HAPPY THE BAKER. That’s who the guy was, all right. The one at the birthday party in Coconut Grove, whom Stoke said the FBI called the Omnibomber. A guy who went around the world blowing up people the Russians at the Kremlin didn’t like.
Happy and two other guys were sitting around a card table littered with overflowing ashtrays, empty bottles, and dirty glasses. Russian engine-room crewmen, by the looks of them. They were wearing oil-stained “wife-beater” undershirts, the ones with shoulder straps. By the sweat and stink rolling off them, there wasn’t a lot of bathing going around here.
One of them looked her up and down, picked up an ashtray, and upended the contents onto the rug.
“Oops,” he said, laughing, the other two finding the whole thing hilarious. They looked at her through lowered lids, their hands moving down to the crotches of their greasy work pants.
Happy the fat boy, his little pig eyes narrow, nuzzled her ear, his hand on her ass, mercifully too drunk to recognize her from the party in Miami.
“Clean it up, bitch,” Happy said, his voice thick with alcohol and lust. He was standing close behind her, his foul breath on her neck, his rough hands kneading her buttocks, reaching up under her arms to squeeze her breasts hard enough to make her wince. He wasn’t close enough to feel the gun yet, but he was getting there.
She had to get him, get all of them, out in front of her.
Now.
“Okay,” she said, moving quickly away from Happy.
She dropped to one knee and swept the butts and ashes back into the ashtray with her hand. Then she rose and carried it over to the table between the two unmade beds. She placed it on the table and sat down on the bed farthest from the door. She saw the ugly black gas masks hanging on the backs of their chairs. And in the corner behind the card table were the tanks she’d seen on Happy’s back when the terrorists seized the ship. She might not live through this ordeal, but at least there was one threat she could eliminate right now.
“What are you sitting on your pretty little ass for, honey?” Happy said in his Brooklyn accent. “Boys want to see you dance.”
“Dance?” she said, smiling sweetly.
She stood up and reached behind her, fussing with her apron strings. “Shouldn’t I take all this off first?”
“Yeah, baby. That’s a great idea,” Happy said. “That’s it. Take it off. All of it. Real slow.”
“Real slow,” she repeated, smiling as she brought the 9mm automatic pistol around where they could all get a good, long look at it.
“Fuck,” Paddy said.
“You said it, not me,” Fancha said.
She raised the gun, squeezed the trigger, and shot Happy the Baker in the crotch. Giving him just a second to look down at the spreading bloodstain and realize what had just happened to him, she then raised the gun and put one in the middle of his face. A cherry-and-black blemish instantly bloomed on the bridge of his nose, and a piece of his skull about the size of a quarter hit the wall behind him in a spray of red mist.
The other two, terrified, were diving for the floor. She took a step forward so she’d have a clear shot at each of them. She took her time, gripping the pistol out front with two hands the way Stoke had taught her at Gator Guns, aiming carefully, squeezing the trigger gently. She shot each one of the men in the head.
Once, then twice.
She collapsed back onto the bed and pulled out the sat phone. Thank God for speed dial. Her hand was shaking so badly she couldn’t have punched more than one button.
“Stoke?”
“Fancha, you okay?”
“Baby, I just killed three people. They were going to…rape me, and I just-”
“Aw, honey, I’m so-”
“No, no. Shh. I’m okay. Happy is dead. I shot him. Those gas canisters I told you about are here in his room. I think they’re just small enough to go out through the portholes if I can get them open.”
“Do it now, okay? I would love to know there is no gas in play when we come aboard.”
“Hold on.”
She was back on the line a minute later. “Canisters just went overboard,” she said. “Gas is gone.”
“Great. Now, hostages? Still in one place?”
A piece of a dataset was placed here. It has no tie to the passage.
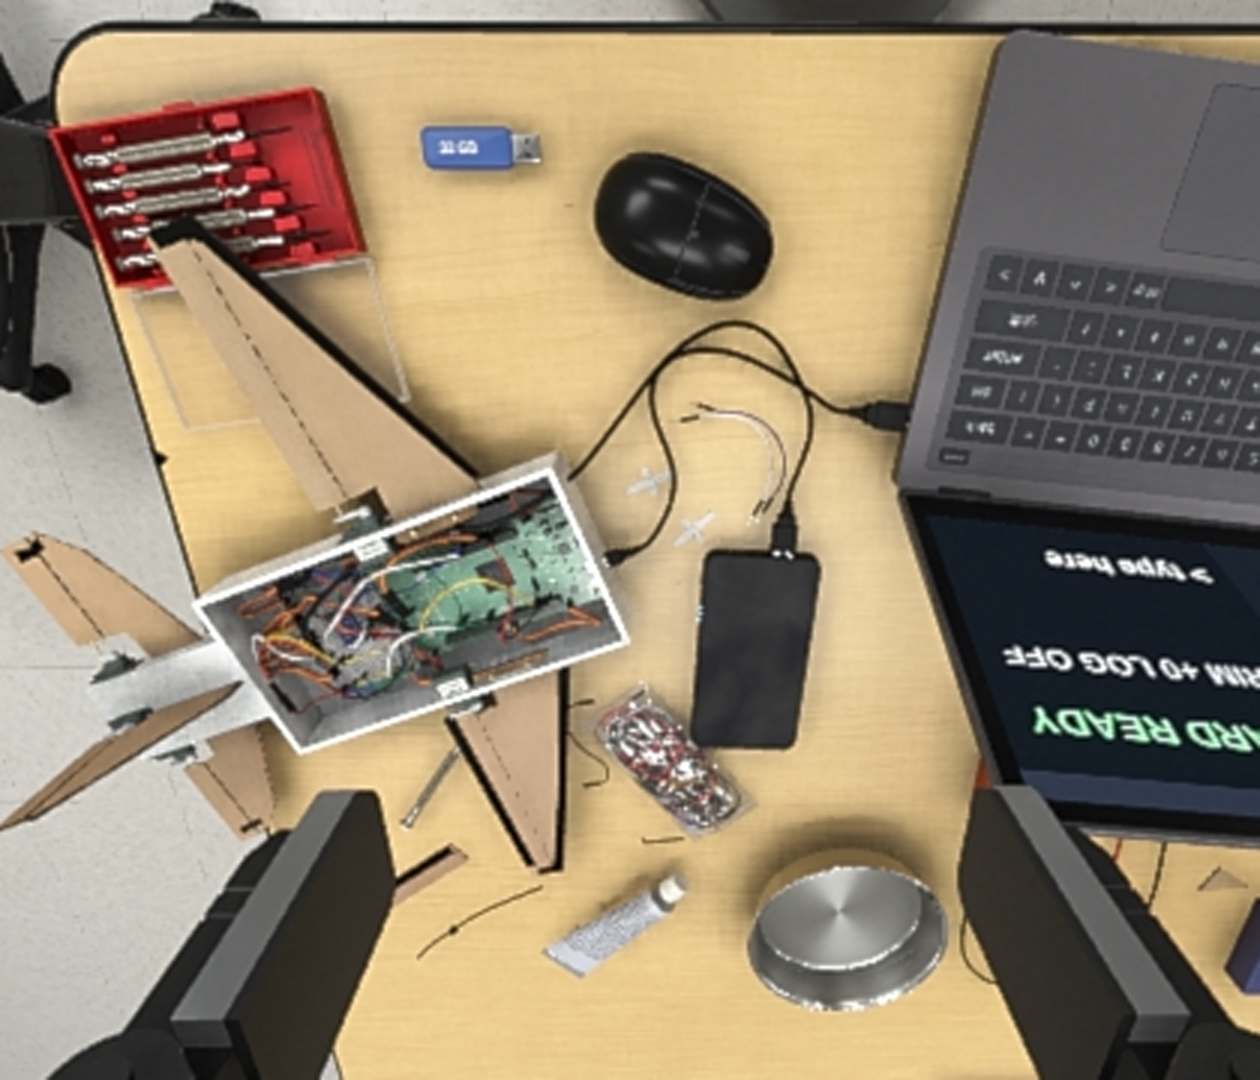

“Yeah. All in the ballroom, most of them trying to sleep on the floor. Some huddled around the tables. Ten armed guys standing around the perimeter.”
“So, ten standing watch over the hostages, ten off duty, maybe sleeping. That’s a big help.”
“Thanks.”
“How long till you get down to the bridge, baby?”
“Ten minutes, if I’m lucky.”
“Don’t be lucky, be careful. I love you. See you soon.”
60
The submarine lay at a depth of 600 feet below the surface, maintaining neutral buoyancy.
In the middle of her control room were two periscopes on a raised platform. One of the periscopes had a surface video camera that sent pictures to monitors throughout the control room and to the captain’s quarters. Each monitor now displayed an image of the giant zeppelin hovering five hundred feet above the ocean’s surface. Except for the flashing red running lights along her hull and a few lit windows along the center of the fuselage, she was mostly dark, darker even than the black sky behind her.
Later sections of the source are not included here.